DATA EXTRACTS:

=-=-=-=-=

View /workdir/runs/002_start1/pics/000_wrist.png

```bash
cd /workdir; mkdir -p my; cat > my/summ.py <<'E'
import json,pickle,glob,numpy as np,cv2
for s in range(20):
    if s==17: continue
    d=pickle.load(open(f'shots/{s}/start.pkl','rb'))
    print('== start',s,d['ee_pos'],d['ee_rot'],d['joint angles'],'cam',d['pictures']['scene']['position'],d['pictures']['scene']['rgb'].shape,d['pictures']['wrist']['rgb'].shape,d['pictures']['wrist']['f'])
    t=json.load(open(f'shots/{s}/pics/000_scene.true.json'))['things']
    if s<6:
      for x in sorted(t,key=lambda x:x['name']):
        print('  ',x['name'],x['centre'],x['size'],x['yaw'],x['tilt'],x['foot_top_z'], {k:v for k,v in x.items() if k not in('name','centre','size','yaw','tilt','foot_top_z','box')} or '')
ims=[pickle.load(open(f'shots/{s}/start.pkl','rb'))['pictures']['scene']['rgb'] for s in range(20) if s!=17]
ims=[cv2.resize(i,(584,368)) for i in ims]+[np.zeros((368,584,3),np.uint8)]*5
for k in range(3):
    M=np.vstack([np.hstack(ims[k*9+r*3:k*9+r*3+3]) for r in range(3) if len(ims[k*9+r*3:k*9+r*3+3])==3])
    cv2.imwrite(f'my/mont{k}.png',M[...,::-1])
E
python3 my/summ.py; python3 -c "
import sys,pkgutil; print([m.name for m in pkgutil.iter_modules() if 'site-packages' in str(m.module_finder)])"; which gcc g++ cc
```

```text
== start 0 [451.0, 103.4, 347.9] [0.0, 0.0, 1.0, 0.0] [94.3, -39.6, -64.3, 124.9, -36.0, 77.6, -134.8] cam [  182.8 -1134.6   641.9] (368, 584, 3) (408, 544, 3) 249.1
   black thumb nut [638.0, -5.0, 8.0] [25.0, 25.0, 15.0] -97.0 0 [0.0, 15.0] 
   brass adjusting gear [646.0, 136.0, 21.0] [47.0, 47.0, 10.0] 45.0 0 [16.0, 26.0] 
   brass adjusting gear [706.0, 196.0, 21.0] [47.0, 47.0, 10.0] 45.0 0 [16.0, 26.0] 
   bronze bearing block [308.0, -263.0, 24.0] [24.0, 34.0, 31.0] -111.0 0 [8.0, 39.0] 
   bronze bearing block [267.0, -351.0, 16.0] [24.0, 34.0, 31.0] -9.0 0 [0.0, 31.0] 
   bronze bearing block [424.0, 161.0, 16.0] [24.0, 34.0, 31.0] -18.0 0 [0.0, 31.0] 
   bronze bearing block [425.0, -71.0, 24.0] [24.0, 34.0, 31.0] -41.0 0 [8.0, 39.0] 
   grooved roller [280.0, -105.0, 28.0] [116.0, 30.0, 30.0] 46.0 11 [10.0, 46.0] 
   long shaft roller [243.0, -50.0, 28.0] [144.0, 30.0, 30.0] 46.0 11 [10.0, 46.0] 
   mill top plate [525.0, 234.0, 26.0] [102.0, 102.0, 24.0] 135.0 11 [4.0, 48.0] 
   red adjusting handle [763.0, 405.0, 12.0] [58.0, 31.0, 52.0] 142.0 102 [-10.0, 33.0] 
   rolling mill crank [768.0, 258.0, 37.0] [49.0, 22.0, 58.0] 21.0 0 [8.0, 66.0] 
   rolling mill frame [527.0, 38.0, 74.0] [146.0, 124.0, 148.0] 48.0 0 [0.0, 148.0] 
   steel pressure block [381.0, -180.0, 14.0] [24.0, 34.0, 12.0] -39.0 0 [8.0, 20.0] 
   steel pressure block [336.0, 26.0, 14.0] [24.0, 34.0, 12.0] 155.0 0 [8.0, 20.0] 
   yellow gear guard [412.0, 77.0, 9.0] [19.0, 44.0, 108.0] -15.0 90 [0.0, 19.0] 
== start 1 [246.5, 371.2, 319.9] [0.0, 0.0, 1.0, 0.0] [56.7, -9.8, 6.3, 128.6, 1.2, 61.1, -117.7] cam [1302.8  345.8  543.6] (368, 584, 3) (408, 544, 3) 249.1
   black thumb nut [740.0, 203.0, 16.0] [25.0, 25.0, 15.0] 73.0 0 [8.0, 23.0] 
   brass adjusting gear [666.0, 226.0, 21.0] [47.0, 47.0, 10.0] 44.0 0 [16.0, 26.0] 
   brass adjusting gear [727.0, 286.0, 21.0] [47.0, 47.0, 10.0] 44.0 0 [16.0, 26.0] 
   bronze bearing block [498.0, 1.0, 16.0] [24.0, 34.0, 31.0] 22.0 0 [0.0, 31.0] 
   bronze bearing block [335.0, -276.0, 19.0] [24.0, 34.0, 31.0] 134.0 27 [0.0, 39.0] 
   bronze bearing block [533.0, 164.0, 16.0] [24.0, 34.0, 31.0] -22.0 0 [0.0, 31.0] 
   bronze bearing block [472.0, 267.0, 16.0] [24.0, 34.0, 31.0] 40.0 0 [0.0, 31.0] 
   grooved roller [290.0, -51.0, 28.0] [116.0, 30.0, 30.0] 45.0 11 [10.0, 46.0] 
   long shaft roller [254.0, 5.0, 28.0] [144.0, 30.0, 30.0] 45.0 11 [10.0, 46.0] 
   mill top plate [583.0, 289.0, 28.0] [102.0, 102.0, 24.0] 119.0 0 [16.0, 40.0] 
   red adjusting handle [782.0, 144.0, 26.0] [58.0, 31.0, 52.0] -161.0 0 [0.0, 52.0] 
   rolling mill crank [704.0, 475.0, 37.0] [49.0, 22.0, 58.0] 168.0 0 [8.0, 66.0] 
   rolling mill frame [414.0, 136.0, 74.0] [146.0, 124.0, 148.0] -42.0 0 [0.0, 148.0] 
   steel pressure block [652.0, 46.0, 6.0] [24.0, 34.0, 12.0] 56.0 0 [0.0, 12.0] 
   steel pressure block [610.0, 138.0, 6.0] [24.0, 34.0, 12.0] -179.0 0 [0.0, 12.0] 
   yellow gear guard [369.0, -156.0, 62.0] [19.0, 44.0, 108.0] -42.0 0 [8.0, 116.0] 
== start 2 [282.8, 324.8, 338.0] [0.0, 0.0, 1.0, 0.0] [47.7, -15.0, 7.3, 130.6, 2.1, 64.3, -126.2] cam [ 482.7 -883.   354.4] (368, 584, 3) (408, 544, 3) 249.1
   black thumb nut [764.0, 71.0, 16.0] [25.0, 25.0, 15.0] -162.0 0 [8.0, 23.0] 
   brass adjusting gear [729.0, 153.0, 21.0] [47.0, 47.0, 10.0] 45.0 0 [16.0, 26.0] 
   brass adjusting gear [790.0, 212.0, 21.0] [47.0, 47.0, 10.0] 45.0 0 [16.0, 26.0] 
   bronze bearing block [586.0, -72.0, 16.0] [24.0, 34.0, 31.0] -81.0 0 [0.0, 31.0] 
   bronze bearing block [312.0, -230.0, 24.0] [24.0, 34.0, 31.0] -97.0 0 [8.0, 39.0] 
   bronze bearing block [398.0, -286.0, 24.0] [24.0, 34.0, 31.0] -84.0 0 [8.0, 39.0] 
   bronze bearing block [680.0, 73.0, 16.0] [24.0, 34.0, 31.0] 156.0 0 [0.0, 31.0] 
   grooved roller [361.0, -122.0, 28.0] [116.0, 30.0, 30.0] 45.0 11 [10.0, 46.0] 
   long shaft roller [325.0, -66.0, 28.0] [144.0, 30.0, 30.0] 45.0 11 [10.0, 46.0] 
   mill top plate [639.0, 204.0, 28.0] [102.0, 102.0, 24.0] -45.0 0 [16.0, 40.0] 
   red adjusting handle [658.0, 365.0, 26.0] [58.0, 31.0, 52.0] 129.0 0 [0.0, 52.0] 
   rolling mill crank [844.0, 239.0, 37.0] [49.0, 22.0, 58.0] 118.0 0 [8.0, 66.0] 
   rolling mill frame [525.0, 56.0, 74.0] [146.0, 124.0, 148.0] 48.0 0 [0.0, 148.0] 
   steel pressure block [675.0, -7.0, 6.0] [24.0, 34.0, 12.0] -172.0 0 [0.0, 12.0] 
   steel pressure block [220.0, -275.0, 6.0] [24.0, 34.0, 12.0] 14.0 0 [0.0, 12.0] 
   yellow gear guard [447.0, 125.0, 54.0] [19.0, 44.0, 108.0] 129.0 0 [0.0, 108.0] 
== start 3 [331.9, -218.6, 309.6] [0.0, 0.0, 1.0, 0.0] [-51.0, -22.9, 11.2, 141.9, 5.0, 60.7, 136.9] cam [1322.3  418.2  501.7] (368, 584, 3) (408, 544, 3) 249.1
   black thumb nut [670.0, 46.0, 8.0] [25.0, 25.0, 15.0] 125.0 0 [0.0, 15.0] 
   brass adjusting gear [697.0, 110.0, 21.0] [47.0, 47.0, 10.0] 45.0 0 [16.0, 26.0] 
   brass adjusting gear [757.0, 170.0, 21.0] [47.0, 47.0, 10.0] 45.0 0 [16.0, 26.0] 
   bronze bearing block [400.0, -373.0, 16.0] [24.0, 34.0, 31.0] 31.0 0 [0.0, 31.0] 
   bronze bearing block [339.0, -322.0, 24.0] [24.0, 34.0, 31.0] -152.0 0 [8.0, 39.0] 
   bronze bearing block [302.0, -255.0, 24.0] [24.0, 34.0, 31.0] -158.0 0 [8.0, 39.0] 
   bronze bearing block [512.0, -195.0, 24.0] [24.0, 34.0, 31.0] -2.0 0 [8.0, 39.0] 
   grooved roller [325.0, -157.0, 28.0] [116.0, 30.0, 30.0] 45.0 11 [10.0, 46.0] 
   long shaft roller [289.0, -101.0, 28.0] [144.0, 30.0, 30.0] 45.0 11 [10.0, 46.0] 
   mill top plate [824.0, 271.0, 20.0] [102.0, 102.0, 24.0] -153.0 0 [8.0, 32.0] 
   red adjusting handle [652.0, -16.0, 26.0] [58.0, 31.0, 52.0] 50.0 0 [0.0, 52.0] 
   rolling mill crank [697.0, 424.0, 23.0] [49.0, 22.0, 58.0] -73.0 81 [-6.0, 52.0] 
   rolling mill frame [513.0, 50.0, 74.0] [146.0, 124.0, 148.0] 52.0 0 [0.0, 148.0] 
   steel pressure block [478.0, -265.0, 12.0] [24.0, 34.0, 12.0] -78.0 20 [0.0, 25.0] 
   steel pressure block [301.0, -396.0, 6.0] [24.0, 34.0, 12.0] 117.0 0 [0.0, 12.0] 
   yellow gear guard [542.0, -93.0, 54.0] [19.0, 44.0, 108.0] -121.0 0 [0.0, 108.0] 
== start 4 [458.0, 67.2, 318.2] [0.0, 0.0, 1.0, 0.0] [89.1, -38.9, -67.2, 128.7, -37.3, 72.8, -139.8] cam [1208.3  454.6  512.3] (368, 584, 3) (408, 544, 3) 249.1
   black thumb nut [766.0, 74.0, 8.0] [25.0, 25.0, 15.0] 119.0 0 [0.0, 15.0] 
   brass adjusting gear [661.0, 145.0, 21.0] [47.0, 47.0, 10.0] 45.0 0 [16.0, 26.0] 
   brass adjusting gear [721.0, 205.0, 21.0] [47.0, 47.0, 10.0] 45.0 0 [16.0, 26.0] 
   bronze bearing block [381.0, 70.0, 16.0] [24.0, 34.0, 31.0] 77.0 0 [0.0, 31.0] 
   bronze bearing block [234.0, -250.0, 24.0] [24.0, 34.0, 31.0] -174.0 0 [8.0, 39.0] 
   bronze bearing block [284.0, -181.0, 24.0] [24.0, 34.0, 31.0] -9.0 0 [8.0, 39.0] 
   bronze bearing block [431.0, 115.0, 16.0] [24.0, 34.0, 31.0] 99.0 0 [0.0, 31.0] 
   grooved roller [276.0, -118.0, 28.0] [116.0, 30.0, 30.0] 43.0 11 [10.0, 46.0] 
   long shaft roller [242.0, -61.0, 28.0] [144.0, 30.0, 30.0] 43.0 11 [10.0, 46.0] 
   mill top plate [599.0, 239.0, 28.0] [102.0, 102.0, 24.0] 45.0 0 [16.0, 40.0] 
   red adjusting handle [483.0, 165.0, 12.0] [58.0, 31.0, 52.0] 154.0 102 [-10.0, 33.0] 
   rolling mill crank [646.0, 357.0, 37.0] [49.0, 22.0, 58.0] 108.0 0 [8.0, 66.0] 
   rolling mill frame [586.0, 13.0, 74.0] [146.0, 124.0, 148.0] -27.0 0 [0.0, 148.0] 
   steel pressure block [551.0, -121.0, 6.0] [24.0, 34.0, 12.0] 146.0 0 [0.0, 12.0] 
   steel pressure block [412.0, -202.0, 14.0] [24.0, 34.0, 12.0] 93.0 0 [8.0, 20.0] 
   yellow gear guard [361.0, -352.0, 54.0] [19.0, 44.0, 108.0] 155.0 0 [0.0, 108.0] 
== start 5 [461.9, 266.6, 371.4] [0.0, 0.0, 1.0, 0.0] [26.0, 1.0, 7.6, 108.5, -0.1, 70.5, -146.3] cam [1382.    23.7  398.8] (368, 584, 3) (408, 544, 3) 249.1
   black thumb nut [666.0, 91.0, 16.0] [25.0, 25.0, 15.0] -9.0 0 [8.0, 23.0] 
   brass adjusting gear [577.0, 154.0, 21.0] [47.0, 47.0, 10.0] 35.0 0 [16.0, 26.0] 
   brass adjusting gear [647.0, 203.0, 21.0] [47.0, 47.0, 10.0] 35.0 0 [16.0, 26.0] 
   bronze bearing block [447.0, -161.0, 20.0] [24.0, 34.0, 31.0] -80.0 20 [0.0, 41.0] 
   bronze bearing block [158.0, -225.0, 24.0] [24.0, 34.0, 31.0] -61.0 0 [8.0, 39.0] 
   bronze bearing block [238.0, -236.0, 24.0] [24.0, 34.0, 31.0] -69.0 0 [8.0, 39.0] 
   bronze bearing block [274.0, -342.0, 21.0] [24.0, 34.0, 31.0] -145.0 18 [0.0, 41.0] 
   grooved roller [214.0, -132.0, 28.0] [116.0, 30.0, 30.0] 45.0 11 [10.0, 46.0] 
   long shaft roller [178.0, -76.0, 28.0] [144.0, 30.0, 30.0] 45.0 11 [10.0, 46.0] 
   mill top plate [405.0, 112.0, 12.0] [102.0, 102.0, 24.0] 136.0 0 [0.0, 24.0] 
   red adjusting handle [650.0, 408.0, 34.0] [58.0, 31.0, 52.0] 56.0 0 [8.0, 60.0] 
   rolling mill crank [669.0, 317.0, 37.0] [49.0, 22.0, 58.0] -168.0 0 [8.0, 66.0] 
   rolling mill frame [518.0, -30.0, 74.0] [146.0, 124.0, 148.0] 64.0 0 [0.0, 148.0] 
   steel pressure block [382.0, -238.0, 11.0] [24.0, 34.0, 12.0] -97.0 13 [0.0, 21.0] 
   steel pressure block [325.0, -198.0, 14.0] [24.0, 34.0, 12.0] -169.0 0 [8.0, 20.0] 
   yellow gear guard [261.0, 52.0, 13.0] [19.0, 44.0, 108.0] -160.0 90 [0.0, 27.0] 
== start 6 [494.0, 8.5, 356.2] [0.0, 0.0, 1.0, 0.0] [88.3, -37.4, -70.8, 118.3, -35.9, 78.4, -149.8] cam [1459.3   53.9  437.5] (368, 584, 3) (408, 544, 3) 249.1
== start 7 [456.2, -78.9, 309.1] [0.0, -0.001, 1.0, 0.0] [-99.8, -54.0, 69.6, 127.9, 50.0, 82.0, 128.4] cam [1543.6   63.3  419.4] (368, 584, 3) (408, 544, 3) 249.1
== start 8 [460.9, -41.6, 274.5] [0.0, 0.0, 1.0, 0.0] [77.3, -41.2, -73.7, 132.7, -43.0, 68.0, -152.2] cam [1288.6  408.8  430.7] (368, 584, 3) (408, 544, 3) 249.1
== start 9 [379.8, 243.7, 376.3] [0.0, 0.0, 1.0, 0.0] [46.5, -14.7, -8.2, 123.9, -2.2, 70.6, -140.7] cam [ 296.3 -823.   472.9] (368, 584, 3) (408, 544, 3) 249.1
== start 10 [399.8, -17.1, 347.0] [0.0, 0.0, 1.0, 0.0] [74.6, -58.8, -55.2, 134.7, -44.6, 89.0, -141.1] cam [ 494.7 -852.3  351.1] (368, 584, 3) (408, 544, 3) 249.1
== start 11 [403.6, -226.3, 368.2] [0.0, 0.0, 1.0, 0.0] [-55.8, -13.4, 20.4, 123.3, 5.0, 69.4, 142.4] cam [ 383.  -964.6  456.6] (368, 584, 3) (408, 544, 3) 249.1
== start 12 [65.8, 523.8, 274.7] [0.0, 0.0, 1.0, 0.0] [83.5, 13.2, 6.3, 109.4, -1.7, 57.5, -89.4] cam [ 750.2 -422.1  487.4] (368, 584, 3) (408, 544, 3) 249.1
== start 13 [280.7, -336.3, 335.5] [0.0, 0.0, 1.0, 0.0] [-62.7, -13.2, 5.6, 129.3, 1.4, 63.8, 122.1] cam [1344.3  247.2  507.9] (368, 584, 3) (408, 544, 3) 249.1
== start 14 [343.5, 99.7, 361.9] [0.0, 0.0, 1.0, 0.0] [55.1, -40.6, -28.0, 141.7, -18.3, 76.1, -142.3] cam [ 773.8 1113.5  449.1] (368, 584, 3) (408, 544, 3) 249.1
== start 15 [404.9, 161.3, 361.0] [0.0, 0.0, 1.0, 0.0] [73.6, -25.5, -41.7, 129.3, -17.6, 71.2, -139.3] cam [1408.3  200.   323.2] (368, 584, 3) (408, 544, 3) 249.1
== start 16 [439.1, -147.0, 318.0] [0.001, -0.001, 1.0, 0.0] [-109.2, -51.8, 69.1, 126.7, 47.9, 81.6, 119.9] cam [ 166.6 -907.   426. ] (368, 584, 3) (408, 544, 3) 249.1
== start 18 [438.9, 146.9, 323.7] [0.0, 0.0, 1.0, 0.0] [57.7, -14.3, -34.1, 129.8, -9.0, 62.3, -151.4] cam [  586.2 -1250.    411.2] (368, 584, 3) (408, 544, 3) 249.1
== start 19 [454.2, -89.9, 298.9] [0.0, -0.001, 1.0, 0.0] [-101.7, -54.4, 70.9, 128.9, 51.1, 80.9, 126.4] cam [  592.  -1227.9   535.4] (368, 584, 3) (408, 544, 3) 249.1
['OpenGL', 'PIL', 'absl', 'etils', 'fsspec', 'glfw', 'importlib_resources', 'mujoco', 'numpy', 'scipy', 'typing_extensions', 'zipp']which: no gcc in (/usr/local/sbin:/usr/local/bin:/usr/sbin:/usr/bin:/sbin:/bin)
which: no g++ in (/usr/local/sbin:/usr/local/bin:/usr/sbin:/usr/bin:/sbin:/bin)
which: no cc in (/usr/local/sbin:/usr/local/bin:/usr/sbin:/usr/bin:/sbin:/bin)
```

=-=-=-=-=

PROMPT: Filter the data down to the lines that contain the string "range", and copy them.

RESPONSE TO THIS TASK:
for s in range(20):
ims=[pickle.load(open(f'shots/{s}/start.pkl','rb'))['pictures']['scene']['rgb'] for s in range(20) if s!=17]
for k in range(3):
    M=np.vstack([np.hstack(ims[k*9+r*3:k*9+r*3+3]) for r in range(3) if len(ims[k*9+r*3:k*9+r*3+3])==3])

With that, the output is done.